Earthquake nucleation – viewpoint of dynamically growing asperities controlled by the fracture cohesion-zone and frictional shear
- 1GFZ German Research Centre for Geosciences, S2.1 Physics of Earthquakes and Volcanoes, Potsdam, Germany (torsten.dahm@gfz-potsdam.de)
- 2University of Potsdam
It has often been suggested that the frictional instability on small fault patches can lead to slow but accelerated creep and growth, which may explain the nucleation of earthquake rupture. Because of the small size of the asperity at depth, the nucleation process is difficult to verify by observations and its possible role for earthquake generation is still debated.
While most earthquake nucleation models are of complex geometry and assume that the asperity itself is static while its stress is increasing, we suggest a concept where the cohesion zone of a fault patch grows steadily and develops a self-induced high stress behind the crack tip. We show that a slip-weakening and velocity strengthening constitutive relation can generate the high stress cohesion zone. The aseismic growth of the asperity is accelerated, and the point to nucleate into a catastrophic rupture depends on the ambient stress on the fault and the stress drop in the centre of creeping segment. Interestingly the model predicts that earthquakes on faults with subcritical and small ambient stress will start with more energetic ruptures, as their Griffith energy is larger. This is unexpected and may question the common assumption that largest earthquake are triggered if the fault is critically stressed and the last earthquake occurred a long time before the average recurrence period.

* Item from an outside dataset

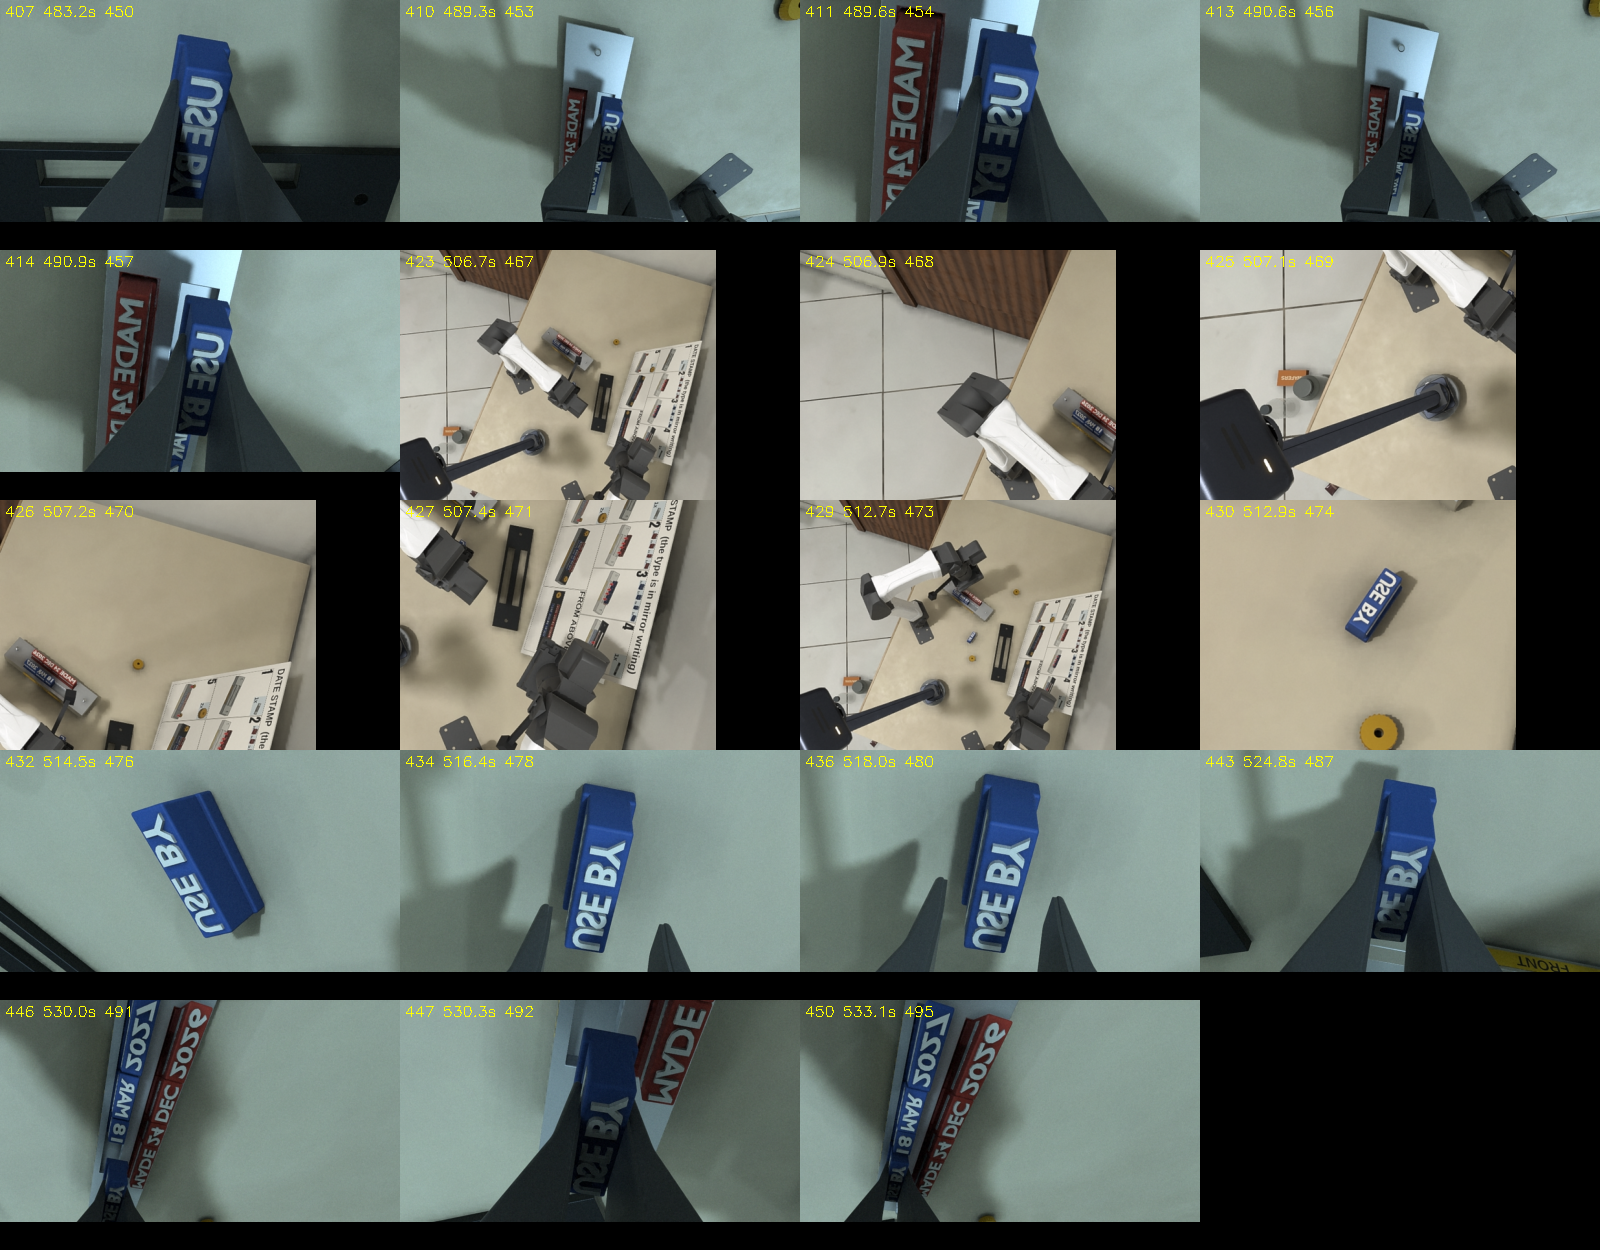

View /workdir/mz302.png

Our fracture mechanical, theoretical asperity model is unconventional and questions established ideas on earthquake generation. We discuss the possible consequences and the postulated, testable predictions of the model to motivate laboratory and field experiments.
How to cite: Dahm, T. and Hainzl, S.: Earthquake nucleation – viewpoint of dynamically growing asperities controlled by the fracture cohesion-zone and frictional shear, EGU General Assembly 2022, Vienna, Austria, 23–27 May 2022, EGU22-3541, https://doi.org/10.5194/egusphere-egu22-3541, 2022.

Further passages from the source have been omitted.